Poster Presentation Australasian Groundwater Conference 2017

Qualitative and quantitative imaging analysis of fines induced permeability damage during water flow (#54)

Furqan Hussain 1 , Muhan Yu 1 2 , Ji-Youn Arns 1 , Christoph Arns 1
  1. School of Petroleum Engineering, University of New South Wales, Sydney, NSW, Australia
  2. University of New South Wales, Sydney, Australia, University Of New South Wales, Sydney, NSW, Australia, NEW SOUTH WALES, Australia

Fines migration is known as one of the mechanisms of permeability alteration during water disposal or artificial aquifer recharge processes (McDowell-Boyer et al). However, there is limited direct evidence of fines migration during water flow. This paper presents conclusive evidence for the fines migration and resultant permeability damage using 3D micro-CT imaging assisted experiments.  
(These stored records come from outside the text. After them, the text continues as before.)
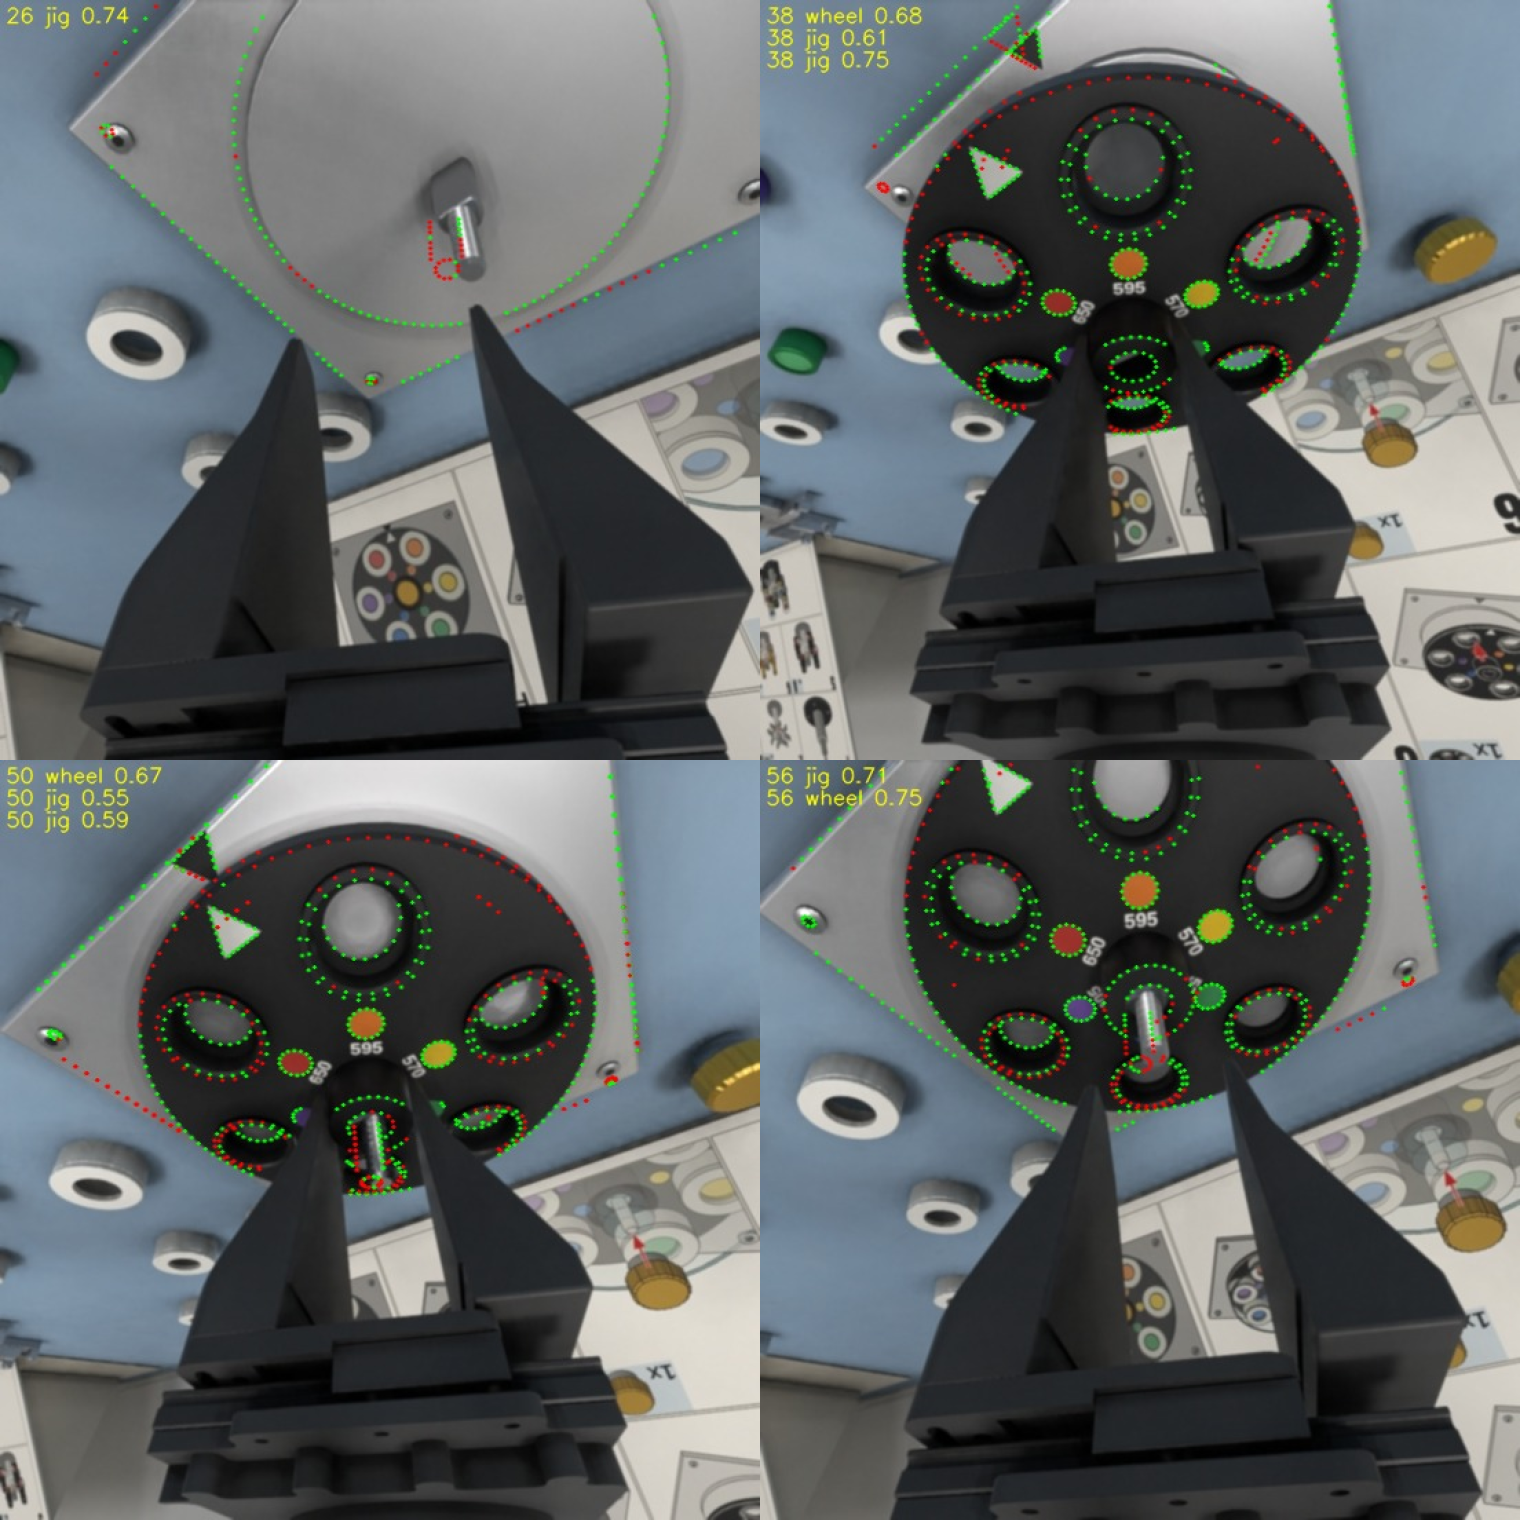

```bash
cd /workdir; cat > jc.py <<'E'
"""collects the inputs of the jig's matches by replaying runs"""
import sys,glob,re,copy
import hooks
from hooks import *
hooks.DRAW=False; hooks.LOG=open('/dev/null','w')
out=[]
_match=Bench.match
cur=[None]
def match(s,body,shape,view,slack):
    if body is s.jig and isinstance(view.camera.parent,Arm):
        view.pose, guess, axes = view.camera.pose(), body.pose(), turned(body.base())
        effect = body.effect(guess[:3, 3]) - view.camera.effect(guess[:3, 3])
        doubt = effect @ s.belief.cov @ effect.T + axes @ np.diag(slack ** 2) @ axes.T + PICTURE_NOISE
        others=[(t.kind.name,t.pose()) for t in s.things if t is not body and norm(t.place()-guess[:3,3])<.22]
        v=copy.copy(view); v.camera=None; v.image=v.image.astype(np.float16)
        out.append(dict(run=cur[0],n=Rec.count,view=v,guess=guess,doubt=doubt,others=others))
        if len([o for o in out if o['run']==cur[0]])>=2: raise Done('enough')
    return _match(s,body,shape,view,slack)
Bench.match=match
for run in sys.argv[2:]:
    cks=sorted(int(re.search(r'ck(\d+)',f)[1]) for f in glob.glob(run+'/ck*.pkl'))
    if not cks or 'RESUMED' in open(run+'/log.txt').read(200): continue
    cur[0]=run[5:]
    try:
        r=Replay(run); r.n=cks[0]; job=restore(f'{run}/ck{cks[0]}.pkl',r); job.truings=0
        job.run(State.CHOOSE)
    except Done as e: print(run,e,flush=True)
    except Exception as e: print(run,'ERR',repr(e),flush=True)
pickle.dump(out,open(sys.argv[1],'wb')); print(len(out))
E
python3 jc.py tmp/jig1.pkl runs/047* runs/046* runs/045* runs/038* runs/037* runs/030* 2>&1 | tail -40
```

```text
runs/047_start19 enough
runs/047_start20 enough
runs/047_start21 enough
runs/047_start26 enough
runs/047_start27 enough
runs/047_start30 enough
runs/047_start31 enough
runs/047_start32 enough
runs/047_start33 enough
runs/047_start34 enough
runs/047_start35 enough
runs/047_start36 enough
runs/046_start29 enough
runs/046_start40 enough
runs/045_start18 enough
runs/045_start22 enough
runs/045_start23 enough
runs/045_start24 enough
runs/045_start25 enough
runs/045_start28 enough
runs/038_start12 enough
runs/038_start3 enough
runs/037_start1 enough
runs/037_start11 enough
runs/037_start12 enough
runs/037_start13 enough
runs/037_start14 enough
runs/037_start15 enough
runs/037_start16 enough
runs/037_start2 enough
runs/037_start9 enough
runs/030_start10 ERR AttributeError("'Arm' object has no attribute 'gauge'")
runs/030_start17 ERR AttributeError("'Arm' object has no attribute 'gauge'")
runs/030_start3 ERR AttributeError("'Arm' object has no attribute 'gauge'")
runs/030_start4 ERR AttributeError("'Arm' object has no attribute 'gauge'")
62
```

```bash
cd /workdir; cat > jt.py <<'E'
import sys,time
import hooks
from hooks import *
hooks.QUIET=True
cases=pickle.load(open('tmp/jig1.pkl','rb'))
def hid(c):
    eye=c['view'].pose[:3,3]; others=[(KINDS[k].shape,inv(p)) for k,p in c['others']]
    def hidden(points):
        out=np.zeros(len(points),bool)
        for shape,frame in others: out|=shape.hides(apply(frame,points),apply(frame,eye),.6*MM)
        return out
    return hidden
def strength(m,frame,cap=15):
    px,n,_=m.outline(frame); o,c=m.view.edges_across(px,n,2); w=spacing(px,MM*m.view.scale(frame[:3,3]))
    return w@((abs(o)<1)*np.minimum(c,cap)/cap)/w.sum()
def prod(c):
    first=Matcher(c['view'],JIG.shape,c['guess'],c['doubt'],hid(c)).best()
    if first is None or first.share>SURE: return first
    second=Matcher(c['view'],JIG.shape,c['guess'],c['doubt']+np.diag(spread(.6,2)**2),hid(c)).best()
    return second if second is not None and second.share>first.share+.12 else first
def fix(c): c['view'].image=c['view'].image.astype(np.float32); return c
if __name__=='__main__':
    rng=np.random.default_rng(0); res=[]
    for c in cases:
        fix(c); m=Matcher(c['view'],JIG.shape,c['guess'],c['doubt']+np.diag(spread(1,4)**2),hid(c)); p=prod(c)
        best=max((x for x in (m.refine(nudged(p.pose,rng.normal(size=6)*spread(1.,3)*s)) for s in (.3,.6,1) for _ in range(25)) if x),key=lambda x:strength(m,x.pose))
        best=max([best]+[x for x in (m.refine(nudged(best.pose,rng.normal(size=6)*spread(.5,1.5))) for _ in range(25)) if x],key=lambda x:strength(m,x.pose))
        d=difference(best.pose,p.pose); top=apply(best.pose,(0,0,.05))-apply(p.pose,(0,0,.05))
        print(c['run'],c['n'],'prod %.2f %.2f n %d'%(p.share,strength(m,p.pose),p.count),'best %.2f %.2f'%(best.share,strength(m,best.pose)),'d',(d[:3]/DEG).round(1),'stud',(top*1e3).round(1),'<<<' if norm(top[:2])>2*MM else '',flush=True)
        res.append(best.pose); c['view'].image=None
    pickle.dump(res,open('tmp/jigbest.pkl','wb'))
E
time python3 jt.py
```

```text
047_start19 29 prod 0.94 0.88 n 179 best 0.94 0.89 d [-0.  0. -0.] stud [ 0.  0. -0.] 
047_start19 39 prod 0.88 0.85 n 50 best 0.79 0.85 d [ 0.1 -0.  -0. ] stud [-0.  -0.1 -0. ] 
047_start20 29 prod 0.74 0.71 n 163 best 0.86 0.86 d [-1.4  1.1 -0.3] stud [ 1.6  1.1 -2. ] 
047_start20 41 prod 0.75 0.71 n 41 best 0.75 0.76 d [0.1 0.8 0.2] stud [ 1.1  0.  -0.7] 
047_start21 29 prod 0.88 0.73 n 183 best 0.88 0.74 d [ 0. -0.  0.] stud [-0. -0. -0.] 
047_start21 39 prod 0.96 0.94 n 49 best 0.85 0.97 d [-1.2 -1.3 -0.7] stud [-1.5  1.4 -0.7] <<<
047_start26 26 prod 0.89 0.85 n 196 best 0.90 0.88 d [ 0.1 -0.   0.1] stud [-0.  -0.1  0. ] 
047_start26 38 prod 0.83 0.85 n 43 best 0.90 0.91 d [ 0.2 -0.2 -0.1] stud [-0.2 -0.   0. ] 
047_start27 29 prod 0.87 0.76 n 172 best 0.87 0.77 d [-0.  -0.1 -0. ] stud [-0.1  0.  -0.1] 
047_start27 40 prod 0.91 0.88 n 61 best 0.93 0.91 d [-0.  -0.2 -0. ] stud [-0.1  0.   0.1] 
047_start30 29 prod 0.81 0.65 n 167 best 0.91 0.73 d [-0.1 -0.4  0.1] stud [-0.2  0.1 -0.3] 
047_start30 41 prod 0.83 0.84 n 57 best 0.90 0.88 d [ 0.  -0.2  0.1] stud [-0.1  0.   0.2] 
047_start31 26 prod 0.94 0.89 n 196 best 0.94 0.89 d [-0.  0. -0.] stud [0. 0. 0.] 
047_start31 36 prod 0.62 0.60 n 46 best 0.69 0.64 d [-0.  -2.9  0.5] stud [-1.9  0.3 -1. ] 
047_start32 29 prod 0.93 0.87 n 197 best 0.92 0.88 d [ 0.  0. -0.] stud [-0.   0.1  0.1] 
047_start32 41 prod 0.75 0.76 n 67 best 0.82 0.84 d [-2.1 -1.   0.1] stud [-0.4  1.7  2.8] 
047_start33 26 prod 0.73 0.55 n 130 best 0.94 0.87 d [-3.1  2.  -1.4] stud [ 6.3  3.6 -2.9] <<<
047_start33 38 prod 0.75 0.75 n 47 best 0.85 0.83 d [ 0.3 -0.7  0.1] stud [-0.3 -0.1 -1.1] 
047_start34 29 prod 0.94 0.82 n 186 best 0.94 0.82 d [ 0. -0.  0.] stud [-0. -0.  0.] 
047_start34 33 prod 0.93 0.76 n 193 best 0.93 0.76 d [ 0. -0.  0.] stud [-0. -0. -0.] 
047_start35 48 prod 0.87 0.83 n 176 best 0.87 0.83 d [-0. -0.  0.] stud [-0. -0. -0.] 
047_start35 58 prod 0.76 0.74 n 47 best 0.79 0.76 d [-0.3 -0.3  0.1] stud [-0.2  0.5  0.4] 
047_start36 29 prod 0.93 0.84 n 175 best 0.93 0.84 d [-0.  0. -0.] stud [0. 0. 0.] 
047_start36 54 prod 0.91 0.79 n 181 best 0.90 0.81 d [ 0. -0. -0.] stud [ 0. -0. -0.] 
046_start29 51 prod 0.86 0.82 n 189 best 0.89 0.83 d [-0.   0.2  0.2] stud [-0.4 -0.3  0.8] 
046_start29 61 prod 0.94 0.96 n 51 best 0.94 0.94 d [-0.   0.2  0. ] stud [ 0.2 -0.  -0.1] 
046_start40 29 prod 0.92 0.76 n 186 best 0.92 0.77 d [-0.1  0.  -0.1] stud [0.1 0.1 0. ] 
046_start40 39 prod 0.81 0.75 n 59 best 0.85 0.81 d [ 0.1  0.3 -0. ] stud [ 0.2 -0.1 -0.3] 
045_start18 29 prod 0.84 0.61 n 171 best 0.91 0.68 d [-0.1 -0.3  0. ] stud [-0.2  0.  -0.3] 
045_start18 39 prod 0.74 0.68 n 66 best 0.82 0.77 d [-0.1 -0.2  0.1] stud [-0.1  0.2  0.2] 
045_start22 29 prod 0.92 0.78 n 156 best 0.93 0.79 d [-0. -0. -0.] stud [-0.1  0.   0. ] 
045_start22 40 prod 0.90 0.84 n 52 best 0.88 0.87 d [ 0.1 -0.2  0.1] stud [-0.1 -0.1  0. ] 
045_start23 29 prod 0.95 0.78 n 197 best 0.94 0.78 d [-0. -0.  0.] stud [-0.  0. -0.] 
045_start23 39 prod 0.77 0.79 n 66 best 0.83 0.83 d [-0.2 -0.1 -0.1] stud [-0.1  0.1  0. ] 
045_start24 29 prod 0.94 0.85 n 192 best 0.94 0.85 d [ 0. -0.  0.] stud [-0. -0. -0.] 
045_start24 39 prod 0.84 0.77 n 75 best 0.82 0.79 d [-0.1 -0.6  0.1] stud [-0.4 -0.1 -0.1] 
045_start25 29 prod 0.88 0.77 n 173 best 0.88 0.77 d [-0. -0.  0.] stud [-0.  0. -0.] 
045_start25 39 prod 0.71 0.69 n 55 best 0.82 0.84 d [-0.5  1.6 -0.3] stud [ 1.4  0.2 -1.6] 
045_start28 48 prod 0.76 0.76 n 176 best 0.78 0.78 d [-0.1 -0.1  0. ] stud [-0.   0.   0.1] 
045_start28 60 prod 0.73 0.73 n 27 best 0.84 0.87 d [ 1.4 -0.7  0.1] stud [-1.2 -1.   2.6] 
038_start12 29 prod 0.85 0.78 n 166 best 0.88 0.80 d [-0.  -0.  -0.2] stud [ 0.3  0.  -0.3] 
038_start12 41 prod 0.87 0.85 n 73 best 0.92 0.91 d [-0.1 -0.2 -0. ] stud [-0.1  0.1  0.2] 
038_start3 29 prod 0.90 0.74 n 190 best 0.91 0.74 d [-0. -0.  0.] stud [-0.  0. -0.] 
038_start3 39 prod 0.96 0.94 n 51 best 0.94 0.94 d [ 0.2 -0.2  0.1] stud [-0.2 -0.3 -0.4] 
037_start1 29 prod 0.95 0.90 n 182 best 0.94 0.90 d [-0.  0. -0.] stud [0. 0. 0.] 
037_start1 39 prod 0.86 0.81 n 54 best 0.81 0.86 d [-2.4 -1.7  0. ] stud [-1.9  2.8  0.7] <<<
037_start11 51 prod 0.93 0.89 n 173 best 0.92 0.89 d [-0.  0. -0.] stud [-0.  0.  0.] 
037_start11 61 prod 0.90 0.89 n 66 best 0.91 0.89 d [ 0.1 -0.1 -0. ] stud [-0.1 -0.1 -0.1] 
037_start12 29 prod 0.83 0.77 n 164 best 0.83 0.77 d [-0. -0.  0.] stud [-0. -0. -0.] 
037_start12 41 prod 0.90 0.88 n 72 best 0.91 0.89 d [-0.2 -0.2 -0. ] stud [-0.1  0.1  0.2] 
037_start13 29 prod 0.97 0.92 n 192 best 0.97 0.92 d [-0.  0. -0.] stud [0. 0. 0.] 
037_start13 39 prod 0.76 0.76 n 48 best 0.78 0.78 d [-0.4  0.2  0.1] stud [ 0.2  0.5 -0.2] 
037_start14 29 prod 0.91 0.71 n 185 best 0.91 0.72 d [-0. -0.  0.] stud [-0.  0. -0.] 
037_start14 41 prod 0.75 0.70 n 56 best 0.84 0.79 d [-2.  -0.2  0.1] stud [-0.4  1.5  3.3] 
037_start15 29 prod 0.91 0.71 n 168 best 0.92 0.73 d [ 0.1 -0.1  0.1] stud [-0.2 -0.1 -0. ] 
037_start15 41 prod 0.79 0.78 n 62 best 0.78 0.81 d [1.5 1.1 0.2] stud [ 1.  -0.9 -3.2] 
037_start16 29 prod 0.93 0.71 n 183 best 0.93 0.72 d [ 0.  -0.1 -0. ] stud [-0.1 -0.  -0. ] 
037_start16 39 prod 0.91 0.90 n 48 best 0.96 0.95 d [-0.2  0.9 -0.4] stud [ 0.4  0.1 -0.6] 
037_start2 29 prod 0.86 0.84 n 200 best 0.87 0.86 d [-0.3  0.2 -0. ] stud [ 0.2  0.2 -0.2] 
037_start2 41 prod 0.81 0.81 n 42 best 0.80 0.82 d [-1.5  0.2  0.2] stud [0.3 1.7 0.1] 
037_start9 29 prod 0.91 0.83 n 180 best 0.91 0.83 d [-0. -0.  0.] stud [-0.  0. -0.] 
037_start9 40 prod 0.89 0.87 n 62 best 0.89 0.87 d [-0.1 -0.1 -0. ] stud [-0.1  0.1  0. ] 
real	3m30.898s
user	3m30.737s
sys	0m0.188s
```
A single phase flooding experiment was performed on a Berea sandstone core plug in multiple steps. Firstly, a micro-CT image of the dry core plug was taken before flooding. Then the core plug was saturated with 4% NaCl brine, followed by the injection of deionised water. The pressure drop across the core plug was monitored during the injection of 4% NaCl brine and deionised water, and produced water samples are analysed for particle concentration and type by combining particle counting methods and SEM-EDS analysis. After the flooding experiment the core plug was reimaged and the second micro-CT image registered to the first to quantify the fines migration. Laboratory measurements show an order of magnitude drop in permeability during deionised water injection, which was associated with large concentration of produced fines in the produced water samples. SEM-EDS analysis of the core plug and fines shows that clay particles were mobilized during deionised water injection, some of which blocked the pores and others were produced. Navier-Stokes equation was solved on the 3D images to compute absolute permeability. The computed permeability on the micro-CT image before the experiment matches with the experimentally measured initial permeability. The computed permeability on the image after the experiment shows a permeability drop by a factor or 2.5 due to fines straining near the core outlet.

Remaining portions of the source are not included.